Given the availability of sports apps such as RunKeeper on the App Store, not to mention Nike+, which is embedded within iOS, it's hardly a surprise that German sports outfit Adidas is also getting into the apps game.

Actually, its miCoach training iPhone app has been around for a year [iTunes link].

It's a fairly hardcore experience that's a companion for the company's miCoach website, providing a wide range of fitness coaching programs for athletes of all levels.

Tracking every movement

The big shift, however, is the focus Adidas is now placing on apps - and mobile games - in conjunction with its new Speed Cell shoe-focused accelerometer, which can measure your speed, as well as steps and sprint distances and frequency.

A small, green, pebble-sized unit (shown above with various connectors), it's being sold on its own (to be attached to your laces), or bundled with a new range of somewhat garishly coloured football boots, such as the adiZero F50, aka 'the boot with a brain'.

The trick with these - and other premium Adidas products that will support the tech, including running shoes - is the left of each pair has a pebble-sized void in its sole, into which you slip your Speed Cell.

Once in position, any activity on the part of your foot is recorded.

Up to seven hours can be saved without the data starting to over-write itself; the point being that when your match or training is over you sync your Speed Cell with your iPhone or PC/Mac via the appropriate dongle using the Ant+ wireless protocol (basically a low power Bluetooth).

Analyse this

The free iPhone app - miCoach - provides the first pass of data analysis, breaking down metrics such as your total time, total distance run, top speed and pie charts of various activity levels that mesh with Adidas' coloured performance zones; from lazy blue to high intensity red.

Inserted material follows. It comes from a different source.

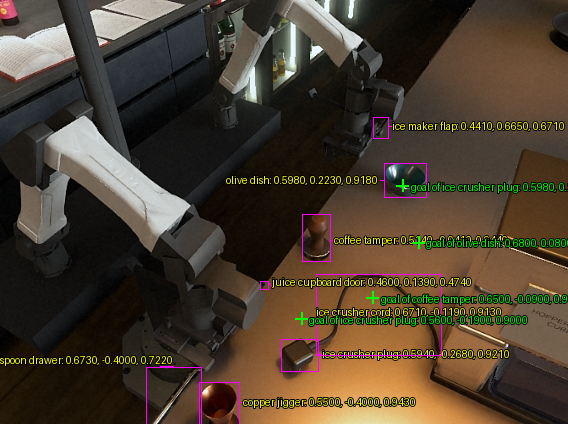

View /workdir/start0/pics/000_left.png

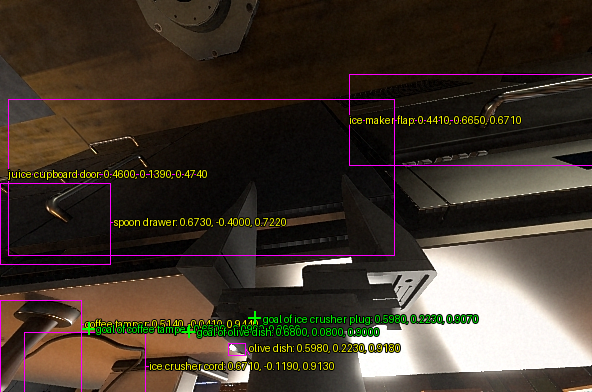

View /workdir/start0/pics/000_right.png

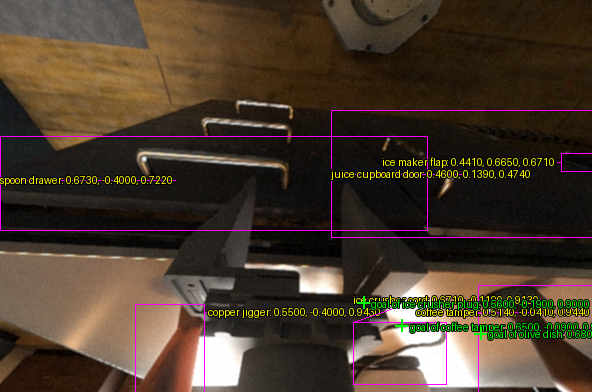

Further analysis and social interaction is enabled when you register and provide details such as age, gender and weight, and sync your data to the miCoach.com website.

In the game

So far, so interesting you might be thinking. What's the game?

That comes in a separate, free iPhone app - it will be listed under the Sports category on App Store - called miCoach Football.

Developed by Spanish studio Digital Legends (known for action games such as Icebreaker Hockey, Bruce Lee Dragon Warrior and One), it takes the same Speed Cell data, mixing it up within a street-style football game.

Launching as simple 4-on-4, you versus AI team footie experience, including such gameplay elements such as power ups (slow time, steal the ball, energerize etc), the game has been designed to encourage you to use your Speed Cell, with improvements in your real world performance boosting the attributes of your players, with respect to stamina, speed and recovery time.

Neatly, your in-game and real world achievements will also be made available for wider distribution to friends and rivals via Game Center integration as well as Facebook, Twitter and email both within the app and from miCoach.com.

The wider philosophy

You won't need a Speed Cell to play the game, but it's the subtle and underlying focus. You'll also be able to unlock most elements - Adidas-branded clothes and items, stadiums, new power ups etc - via real money in-app purchases, when this mechanism is made available in the next update.

Other elements that will be included in further updates include online multiplayer and tournament modes, and deeper customisation options in terms of how your fitness is represented in your team, and variations for body, face, hair graphics.

In this way, Adidas is keen to stress Speed Cell is an integral part of its current strategy for the youth market - 14 to 19 years olds, who it categorises as being highly social, highly mobile, competitive and status oriented.

It has longterm plans for miCoach Football, and will be launching similar companion app/games for Running, Tennis, American Football and Basketball.

All of these will integrate with the miCoach iPhone training app in terms of unlockable challenges and the website, where Adidas is investing heavily in terms of building up the community.

It already has around 600,000 registered users of which around 225,000 are labelled 'active' on a daily basis.

Playing with the big boys

And, of course, Adidas is going to be backing this push with a typical high profile marketing campaign that will see Brazil and Barcelona's Dani Alves as the ambassador for miCoach Football (he's the in-game tutor), while Lionel Messi is the ambassador for Speed Cell, so presumably his game data, alongside other Adidas sponsored players such as Tottenham's Gareth Bale, will be made publicly available.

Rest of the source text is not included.